A primeira mudança significativa ocorreu com o início de um conflito armado em 28 de fevereiro de 2026, quando Israel e Estados Unidos lançaram ataques coordenados contra o Irã. Este conflito gerou um choque energético global, afetando a dinâmica do mercado de energia. Simultaneamente, a China aprovou seu 15º Plano Quinquenal, que abrange o período de 2026 a 2030, focando exatamente nos setores que a crise energética tornou essenciais. O terceiro fator que contribui para essa nova realidade é a descoberta feita pelos Estados Unidos de que sua base industrial-militar depende fortemente de insumos que vêm, de forma direta ou indireta, da China.
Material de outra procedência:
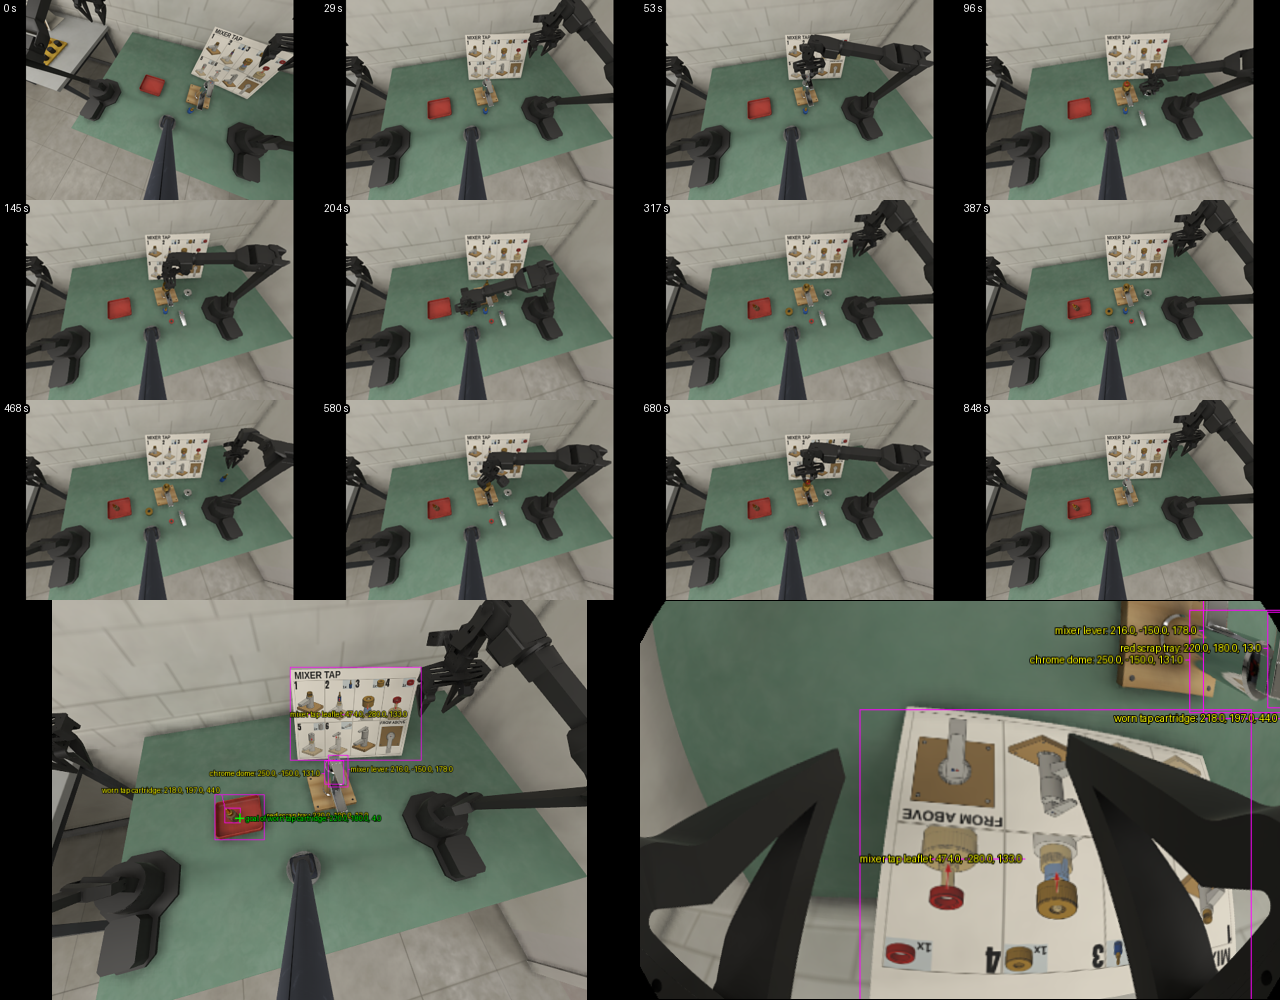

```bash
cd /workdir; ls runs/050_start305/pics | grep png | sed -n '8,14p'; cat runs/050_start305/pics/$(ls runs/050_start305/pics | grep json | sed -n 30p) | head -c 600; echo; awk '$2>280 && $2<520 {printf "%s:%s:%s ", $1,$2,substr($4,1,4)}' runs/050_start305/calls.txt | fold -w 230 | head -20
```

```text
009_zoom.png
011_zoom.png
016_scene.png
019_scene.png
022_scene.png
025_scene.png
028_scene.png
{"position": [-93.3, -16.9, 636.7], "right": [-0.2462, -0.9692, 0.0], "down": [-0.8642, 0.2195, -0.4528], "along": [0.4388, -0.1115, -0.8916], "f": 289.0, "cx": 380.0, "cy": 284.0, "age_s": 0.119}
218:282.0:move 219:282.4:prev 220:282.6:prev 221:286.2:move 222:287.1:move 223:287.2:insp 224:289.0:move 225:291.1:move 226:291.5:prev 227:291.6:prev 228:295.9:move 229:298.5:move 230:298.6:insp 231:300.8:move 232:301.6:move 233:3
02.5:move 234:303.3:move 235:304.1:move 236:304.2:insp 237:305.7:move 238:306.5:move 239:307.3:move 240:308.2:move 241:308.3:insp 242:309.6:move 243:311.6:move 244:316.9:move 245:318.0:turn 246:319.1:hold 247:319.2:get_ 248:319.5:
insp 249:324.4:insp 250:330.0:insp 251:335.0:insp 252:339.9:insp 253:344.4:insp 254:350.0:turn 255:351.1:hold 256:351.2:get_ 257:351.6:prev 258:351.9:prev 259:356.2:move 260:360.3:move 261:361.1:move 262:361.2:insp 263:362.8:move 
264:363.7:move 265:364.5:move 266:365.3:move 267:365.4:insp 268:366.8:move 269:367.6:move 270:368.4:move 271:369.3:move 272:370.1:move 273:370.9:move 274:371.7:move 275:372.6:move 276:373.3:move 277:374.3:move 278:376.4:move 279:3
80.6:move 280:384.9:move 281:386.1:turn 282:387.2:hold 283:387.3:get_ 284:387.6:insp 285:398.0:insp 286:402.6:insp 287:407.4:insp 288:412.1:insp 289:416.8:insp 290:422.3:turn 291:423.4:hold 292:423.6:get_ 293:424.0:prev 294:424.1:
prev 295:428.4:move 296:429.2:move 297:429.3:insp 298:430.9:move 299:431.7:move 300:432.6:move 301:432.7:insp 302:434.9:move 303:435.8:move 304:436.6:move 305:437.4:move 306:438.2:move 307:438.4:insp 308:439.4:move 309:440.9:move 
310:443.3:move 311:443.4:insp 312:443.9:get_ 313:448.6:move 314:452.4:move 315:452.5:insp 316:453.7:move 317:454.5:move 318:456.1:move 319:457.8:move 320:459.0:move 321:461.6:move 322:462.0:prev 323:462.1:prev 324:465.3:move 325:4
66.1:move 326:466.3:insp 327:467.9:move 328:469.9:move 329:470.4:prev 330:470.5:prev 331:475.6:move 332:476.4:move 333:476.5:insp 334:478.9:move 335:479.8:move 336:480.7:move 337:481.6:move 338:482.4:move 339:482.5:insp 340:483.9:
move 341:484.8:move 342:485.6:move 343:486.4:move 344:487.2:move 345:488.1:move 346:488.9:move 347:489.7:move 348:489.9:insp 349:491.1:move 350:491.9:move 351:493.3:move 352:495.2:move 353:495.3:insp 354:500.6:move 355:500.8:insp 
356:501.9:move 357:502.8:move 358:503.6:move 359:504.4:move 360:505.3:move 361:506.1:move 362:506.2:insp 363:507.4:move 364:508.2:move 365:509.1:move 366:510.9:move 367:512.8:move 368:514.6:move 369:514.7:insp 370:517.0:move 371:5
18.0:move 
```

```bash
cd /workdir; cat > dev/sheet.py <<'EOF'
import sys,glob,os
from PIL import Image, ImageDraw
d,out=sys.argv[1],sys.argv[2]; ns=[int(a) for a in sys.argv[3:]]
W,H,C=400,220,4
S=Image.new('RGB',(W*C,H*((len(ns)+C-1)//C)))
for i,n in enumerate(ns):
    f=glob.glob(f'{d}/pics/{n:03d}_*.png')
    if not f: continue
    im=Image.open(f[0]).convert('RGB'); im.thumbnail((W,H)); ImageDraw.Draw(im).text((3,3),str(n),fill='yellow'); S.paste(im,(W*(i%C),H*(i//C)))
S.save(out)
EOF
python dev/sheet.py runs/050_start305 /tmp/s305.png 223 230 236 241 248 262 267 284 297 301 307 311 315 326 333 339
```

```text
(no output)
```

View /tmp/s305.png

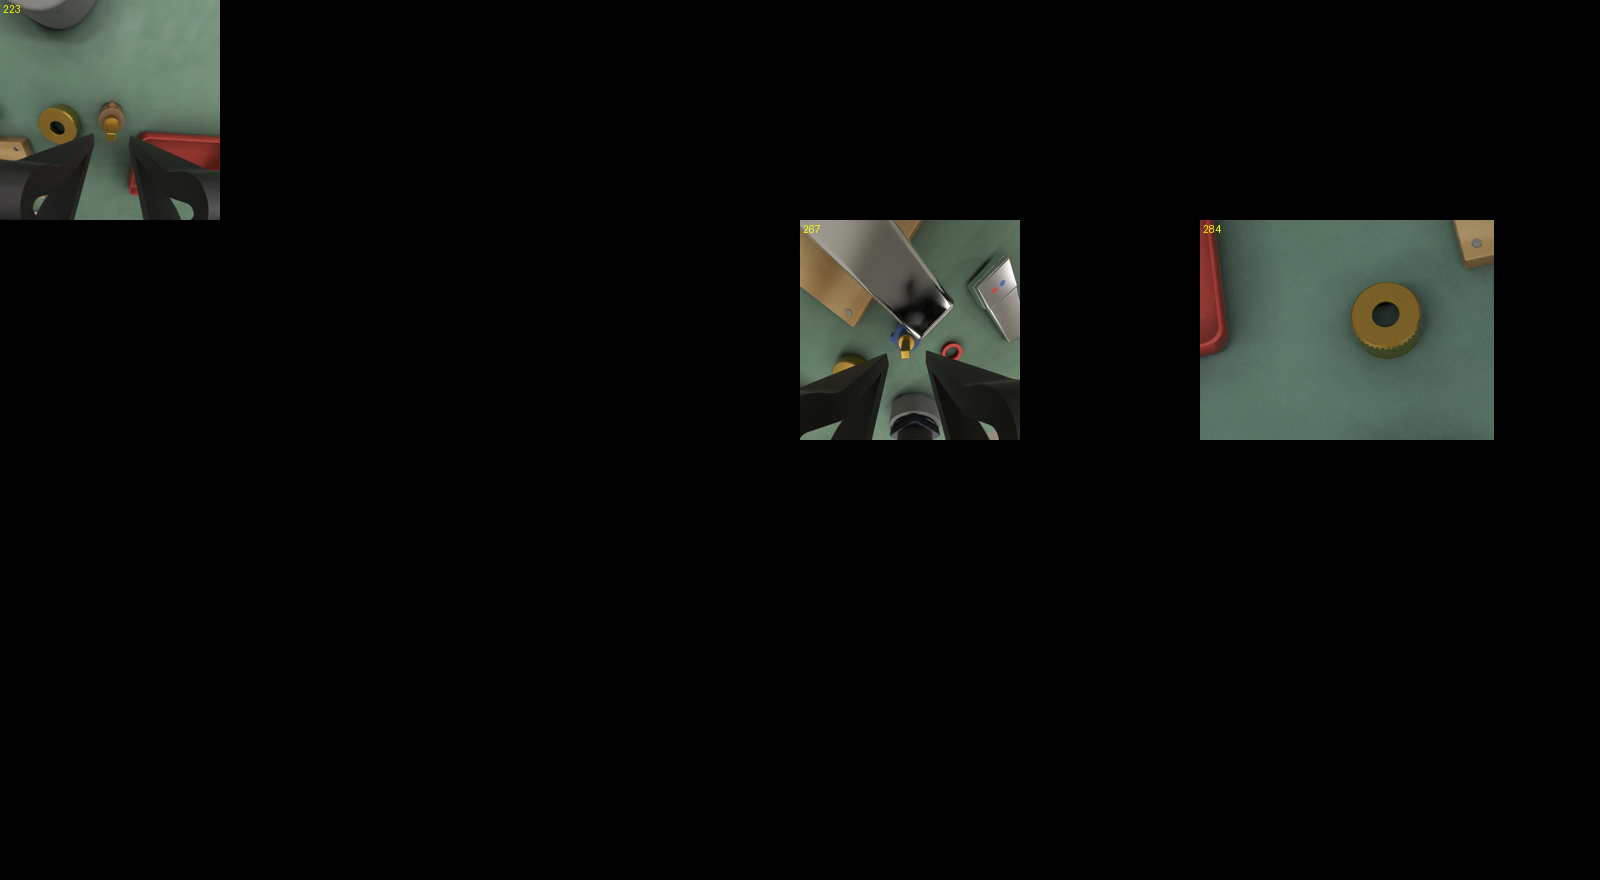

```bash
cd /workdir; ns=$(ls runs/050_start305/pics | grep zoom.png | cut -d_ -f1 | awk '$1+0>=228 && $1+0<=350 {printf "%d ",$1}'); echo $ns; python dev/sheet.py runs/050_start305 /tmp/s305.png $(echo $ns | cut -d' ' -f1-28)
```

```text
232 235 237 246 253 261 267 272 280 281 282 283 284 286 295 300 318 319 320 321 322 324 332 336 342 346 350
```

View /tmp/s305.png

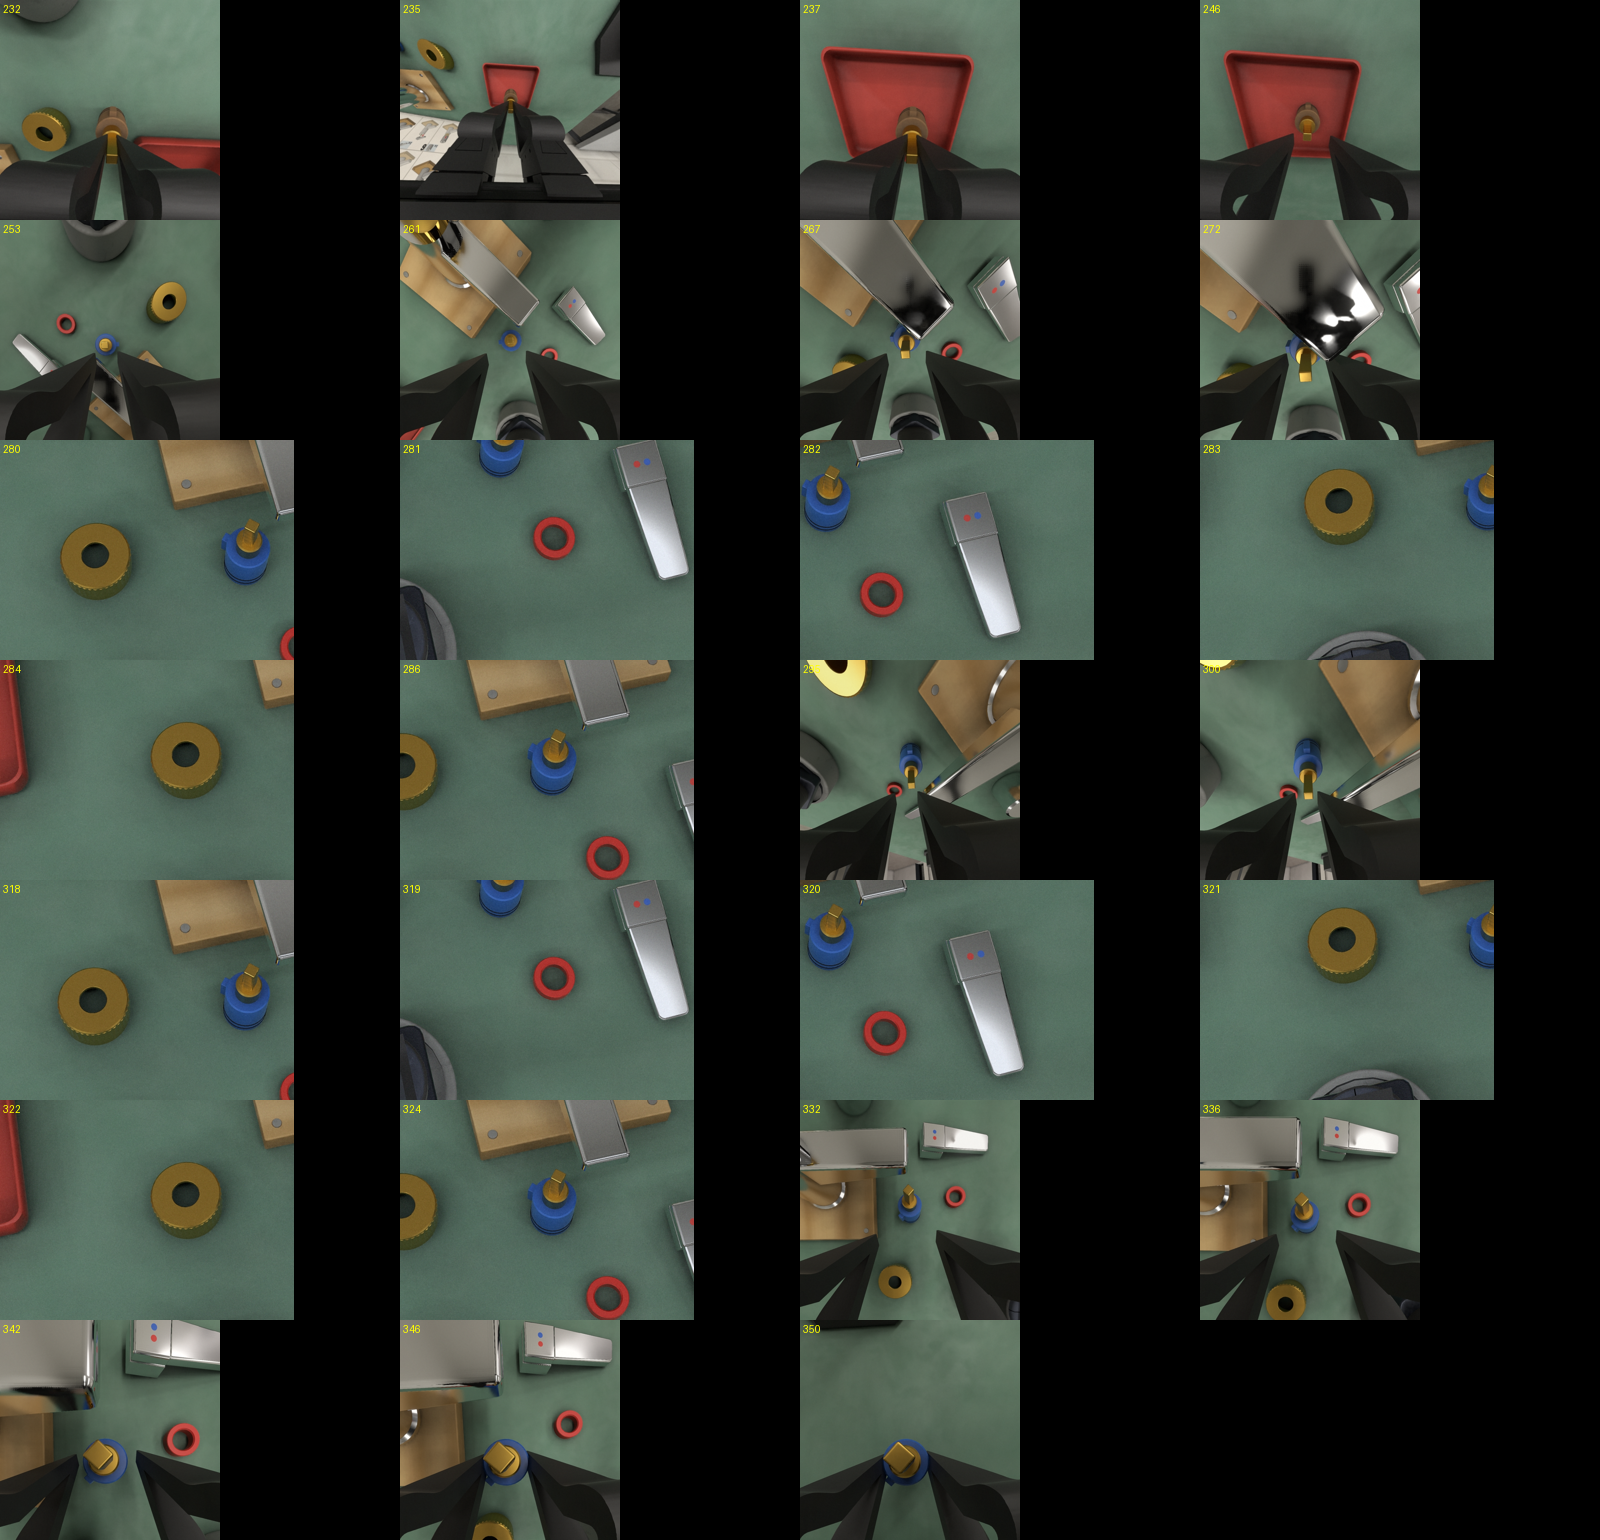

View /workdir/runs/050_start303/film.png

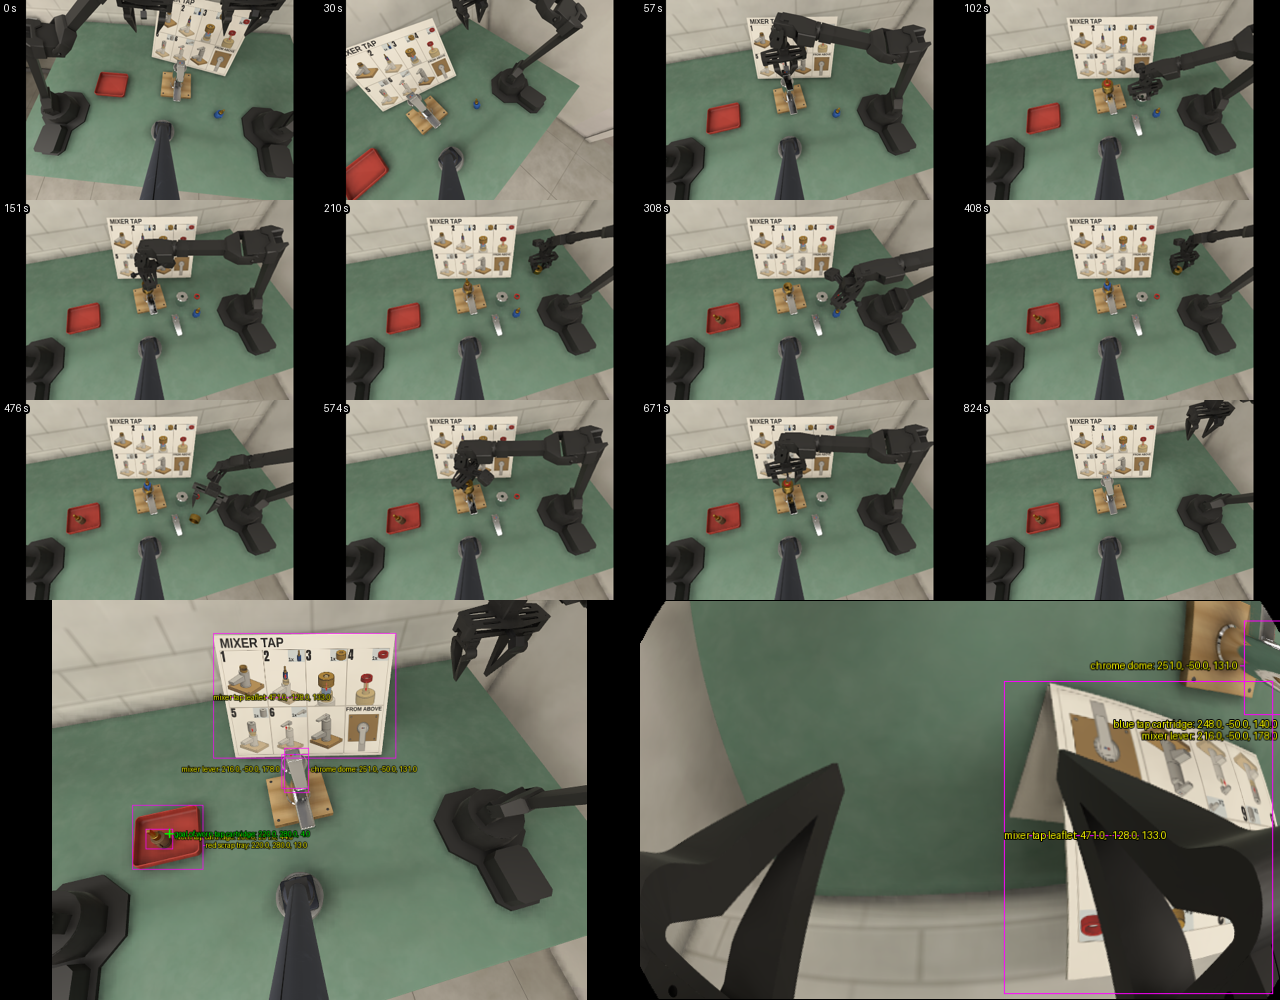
Com isso, a discussão passou de se a China superaria os Estados Unidos para quando isso ocorrerá. O estudo do HSBC foi claro ao afirmar que 19 das 30 maiores economias do mundo em 2050 seriam países que hoje são considerados emergentes. A China e a Índia se destacariam como as maiores economias globais, enquanto nações como México, Turquia, Indonésia, Egito, Malásia, Tailândia, Colômbia e Venezuela também apresentariam avanços significativos.

As taxas de crescimento projetadas pelo HSBC revelam a magnitude dessa transformação: a China teria um crescimento de 6,5% ao ano entre 2010 e 2020, 5,7% entre 2020 e 2030, 5,1% entre 2030 e 2040 e 4,6% entre 2040 e 2050. Em contraste, os Estados Unidos oscilaram entre 0,6% e 1,8% no mesmo período. Contudo, o HSBC fez uma ressalva importante: até 2050, as mudanças na economia global estariam apenas começando. Apesar de a renda per capita da China ter aumentado sete vezes, ela ainda representaria apenas 32% da renda per capita americana, indicando que a superação no total viria antes da melhoria no padrão de vida.

As previsões do HSBC foram baseadas em um contexto de relativa estabilidade global. Entretanto, a guerra no Irã muda essa realidade de forma significativa, favorecendo a China. Atualmente, a China é uma exportadora líquida de petróleo refinado e possui uma reserva estratégica de 1,3 bilhão de barris, suficiente para três meses de consumo interno. Isso permite que o governo chinês ofereça estabilidade de preços para os fabricantes locais, criando uma vantagem competitiva sem precedentes.

Por outro lado, países sem reservas estratégicas enfrentam desafios sérios. O Banco Central Europeu já alertou que um conflito prolongado pode levar a um período de estagflação, forçando economias dependentes de energia, como Alemanha e Itália, a uma recessão técnica até o final de 2026. Isso impacta negativamente o PIB global, diminuindo a referência contra a qual a participação chinesa é medida.

No que diz respeito ao poder bélico, observou-se que, nas primeiras 72 horas da Operação Fúria Épica, a Marinha americana utilizou 400 mísseis Tomahawk, o que representa 10% do total disponível. Como os Estados Unidos produzem cerca de 90 unidades desse tipo anualmente, repor os mísseis disparados levará aproximadamente quatro anos e meio. A guerra está esvaziando os arsenais ocidentais, ao mesmo tempo em que preserva os estoques chineses.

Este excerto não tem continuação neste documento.